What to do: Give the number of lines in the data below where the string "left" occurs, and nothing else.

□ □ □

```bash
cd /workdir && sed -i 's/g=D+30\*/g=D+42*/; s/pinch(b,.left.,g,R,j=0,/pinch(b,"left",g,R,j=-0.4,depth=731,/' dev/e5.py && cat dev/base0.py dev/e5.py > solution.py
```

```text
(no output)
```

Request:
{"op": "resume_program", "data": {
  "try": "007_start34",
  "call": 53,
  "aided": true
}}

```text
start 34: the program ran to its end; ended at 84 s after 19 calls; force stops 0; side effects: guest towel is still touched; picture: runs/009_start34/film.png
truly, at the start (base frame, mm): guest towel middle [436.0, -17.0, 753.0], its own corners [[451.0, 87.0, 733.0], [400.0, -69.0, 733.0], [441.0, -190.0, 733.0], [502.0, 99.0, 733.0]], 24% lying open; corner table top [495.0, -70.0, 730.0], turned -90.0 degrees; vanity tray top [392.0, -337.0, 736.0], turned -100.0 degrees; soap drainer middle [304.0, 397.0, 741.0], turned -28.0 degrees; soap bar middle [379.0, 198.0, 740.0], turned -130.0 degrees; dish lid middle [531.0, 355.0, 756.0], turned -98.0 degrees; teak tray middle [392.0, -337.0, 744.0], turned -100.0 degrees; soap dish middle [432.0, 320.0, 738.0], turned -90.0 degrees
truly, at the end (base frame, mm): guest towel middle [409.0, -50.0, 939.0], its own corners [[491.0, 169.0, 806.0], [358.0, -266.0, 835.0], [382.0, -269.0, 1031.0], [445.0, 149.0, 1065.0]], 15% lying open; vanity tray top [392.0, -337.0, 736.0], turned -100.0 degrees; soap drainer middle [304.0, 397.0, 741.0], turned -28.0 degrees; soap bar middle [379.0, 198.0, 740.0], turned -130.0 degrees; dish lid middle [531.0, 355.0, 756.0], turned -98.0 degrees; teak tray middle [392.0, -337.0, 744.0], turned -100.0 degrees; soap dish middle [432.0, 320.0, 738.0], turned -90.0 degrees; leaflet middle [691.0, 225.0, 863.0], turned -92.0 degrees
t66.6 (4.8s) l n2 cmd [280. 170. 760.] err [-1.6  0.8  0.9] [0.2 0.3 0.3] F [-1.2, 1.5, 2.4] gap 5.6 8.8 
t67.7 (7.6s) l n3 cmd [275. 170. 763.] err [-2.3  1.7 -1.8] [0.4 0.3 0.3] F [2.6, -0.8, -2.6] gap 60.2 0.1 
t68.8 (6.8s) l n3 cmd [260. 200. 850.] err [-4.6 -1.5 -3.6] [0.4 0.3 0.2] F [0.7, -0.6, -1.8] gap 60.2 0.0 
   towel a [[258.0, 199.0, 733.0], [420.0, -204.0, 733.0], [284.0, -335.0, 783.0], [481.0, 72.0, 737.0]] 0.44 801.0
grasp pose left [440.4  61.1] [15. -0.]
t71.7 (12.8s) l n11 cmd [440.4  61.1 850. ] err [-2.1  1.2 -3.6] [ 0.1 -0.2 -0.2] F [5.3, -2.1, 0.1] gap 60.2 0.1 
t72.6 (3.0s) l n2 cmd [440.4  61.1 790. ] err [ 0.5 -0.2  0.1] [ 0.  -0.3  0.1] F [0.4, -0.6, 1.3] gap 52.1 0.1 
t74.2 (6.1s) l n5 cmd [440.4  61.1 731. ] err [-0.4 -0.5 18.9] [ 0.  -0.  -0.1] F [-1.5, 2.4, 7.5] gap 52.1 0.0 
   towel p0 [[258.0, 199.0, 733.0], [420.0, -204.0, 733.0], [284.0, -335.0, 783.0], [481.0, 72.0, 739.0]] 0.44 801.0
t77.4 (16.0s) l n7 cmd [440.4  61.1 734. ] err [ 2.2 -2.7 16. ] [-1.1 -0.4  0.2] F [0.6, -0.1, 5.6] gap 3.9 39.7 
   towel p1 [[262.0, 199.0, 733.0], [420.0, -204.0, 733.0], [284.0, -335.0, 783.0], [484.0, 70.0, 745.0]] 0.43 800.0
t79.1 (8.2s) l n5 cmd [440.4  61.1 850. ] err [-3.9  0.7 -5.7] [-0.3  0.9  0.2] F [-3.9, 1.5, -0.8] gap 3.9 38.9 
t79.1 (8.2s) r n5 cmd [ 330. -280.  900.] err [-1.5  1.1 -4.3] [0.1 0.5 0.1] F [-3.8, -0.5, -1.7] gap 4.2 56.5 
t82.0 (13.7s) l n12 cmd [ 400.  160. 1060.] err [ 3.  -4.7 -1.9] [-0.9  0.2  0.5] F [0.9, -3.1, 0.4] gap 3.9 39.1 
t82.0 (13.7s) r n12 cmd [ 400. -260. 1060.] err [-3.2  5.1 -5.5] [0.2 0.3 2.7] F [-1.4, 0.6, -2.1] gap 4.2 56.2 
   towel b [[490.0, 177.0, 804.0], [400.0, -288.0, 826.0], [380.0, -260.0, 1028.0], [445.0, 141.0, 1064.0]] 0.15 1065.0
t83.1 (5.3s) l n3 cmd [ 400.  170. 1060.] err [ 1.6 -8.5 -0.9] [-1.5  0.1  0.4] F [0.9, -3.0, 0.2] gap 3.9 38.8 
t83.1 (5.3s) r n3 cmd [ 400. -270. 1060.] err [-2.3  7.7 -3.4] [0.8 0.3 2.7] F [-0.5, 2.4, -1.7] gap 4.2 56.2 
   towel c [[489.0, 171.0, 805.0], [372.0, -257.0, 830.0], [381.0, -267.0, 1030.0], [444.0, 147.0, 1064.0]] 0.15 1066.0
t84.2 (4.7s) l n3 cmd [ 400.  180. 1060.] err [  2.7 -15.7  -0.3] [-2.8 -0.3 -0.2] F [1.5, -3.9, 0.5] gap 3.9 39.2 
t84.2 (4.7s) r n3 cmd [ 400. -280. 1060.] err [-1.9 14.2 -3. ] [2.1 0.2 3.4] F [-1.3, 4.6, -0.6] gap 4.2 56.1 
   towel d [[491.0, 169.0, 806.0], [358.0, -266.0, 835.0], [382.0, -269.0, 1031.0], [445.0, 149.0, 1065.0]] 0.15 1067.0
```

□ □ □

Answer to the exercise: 2